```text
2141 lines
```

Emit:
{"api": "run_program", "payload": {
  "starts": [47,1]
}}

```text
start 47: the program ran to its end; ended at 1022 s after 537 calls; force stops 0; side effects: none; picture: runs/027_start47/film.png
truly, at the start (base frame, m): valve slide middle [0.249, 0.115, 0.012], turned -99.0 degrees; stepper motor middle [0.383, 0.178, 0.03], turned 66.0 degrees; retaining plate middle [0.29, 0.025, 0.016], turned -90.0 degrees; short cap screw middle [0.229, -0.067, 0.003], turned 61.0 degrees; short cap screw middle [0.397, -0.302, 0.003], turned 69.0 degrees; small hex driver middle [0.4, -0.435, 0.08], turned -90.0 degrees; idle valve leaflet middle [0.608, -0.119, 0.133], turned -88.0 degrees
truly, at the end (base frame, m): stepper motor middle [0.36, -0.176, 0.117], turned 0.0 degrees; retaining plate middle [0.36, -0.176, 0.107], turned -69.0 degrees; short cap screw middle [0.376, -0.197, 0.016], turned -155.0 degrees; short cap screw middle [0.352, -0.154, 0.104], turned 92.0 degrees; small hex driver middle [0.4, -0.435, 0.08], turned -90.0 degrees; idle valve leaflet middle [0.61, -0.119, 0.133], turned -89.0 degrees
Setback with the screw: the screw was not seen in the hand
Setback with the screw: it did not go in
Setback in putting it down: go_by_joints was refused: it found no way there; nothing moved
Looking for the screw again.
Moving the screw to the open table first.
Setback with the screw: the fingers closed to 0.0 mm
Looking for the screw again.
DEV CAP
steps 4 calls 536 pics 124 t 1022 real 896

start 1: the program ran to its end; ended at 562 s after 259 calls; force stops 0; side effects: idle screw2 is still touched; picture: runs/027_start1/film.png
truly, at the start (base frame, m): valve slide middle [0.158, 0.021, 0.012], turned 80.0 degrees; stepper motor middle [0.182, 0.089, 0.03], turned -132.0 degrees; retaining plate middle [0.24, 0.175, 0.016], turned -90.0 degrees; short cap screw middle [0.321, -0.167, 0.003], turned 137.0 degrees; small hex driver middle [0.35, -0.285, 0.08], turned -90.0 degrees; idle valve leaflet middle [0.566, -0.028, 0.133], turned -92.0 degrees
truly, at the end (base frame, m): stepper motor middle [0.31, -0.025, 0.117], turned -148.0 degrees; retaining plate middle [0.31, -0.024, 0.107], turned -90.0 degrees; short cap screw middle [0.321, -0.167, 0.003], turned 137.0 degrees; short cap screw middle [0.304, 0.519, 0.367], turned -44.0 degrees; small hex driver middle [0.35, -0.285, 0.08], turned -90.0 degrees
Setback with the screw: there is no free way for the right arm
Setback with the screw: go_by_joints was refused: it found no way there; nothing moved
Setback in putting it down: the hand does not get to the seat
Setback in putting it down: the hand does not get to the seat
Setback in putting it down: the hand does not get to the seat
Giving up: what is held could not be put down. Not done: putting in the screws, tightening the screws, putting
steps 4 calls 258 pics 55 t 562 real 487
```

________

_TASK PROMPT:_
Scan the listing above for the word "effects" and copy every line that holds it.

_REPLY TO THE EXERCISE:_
start 47: the program ran to its end; ended at 1022 s after 537 calls; force stops 0; side effects: none; picture: runs/027_start47/film.png
start 1: the program ran to its end; ended at 562 s after 259 calls; force stops 0; side effects: idle screw2 is still touched; picture: runs/027_start1/film.png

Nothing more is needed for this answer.